Дьякон снял с живота отрепанный пояс, захлестнул его на вентилятор, а на кончик билет привязал и пятерку:

– Видишь: кондуктор будет итти, увидит и скажет,– они, т.е., значит, мы, господа, под-шафе, стукнет по глотке и не будет до самого Питера нас беспокоить...

– Умно!

– Не подфальшуем... Ложись, заячий хвост, и говори, что все слава Богу!

Дьякон плюхнул на лавку, Зайчик рядом с ним лег, дьякон крепко обнял его, и Зайчику кажется, что нет у него сейчас большего друга, как дьякон с Николы-на-Ходче.

– Спи, Зайчик миленький, спи!

Чувствует Зайчик, что спит... так спит, что его никто не разбудит... за ногу дерни, с лавки стащи, ничто ни поможет: дьякон крепко его обнимает, ряса у дьякона теплая, рука, словно клещи, буди, не буди: не подняться!

* * *

– Дьякон, скажи ты мне ради всего, отчего мне хочется плакать?

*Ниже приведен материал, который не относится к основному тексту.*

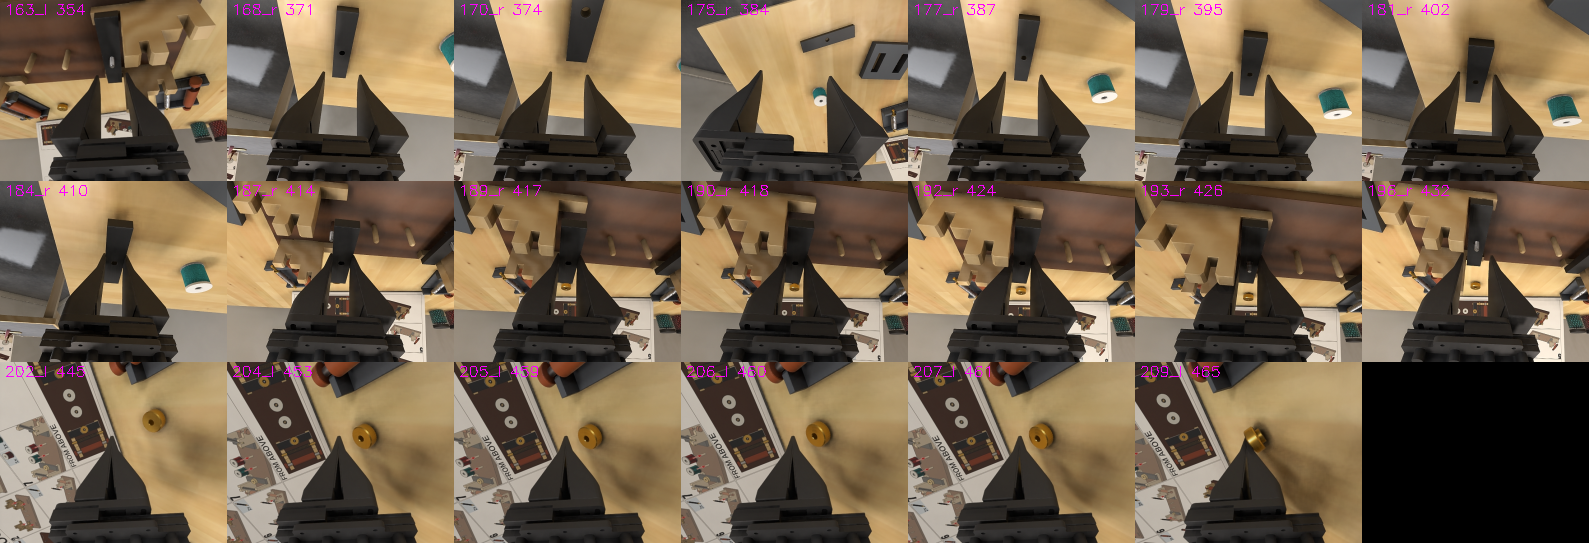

– Спи! Зайчик миленький, маленький, спи и говори, что все слава богу!

– Все – слава Богу!

– Слава!..

Сундук так и бросает из стороны в сторону, колеса под ним тарахтят, говорят на языке человечьем:

– Так-так, так-так, рас-такы такы-таку твою-так...


ОБОРОТЕНЬ

Вагон, действительно, оказался в составе, должно быть, задолго еще до полночи большой паровоз, так испугавший колыгинскую свинью свистом и паром, перевел потихоньку весь состав сперва на чагодуйский вокзал, постоял немного на станции, пофукал, попыхтел, нетерпеливо дожидаясь кого-то, потом вдруг свистнул заливисто черной трубой, одернулся с места и покатил...

Тогда-то, знать, как показалось Зайчику, и заговорили колеса на человечьем языке, и в этом спешном говоре чугунных колес и услыхал тогда Зайчик нарочито придуманное человеком для очистки совести согласие совсем и на все, о чем и на что никогда и нигде не сыщешь ответа:

– Так-так-так, иначе быть и не может!..– всю ночь не переставая говорили колеса, а Зайчик внимательно слушал и безмятежно, казалось ему, спал под дьяконской рясой...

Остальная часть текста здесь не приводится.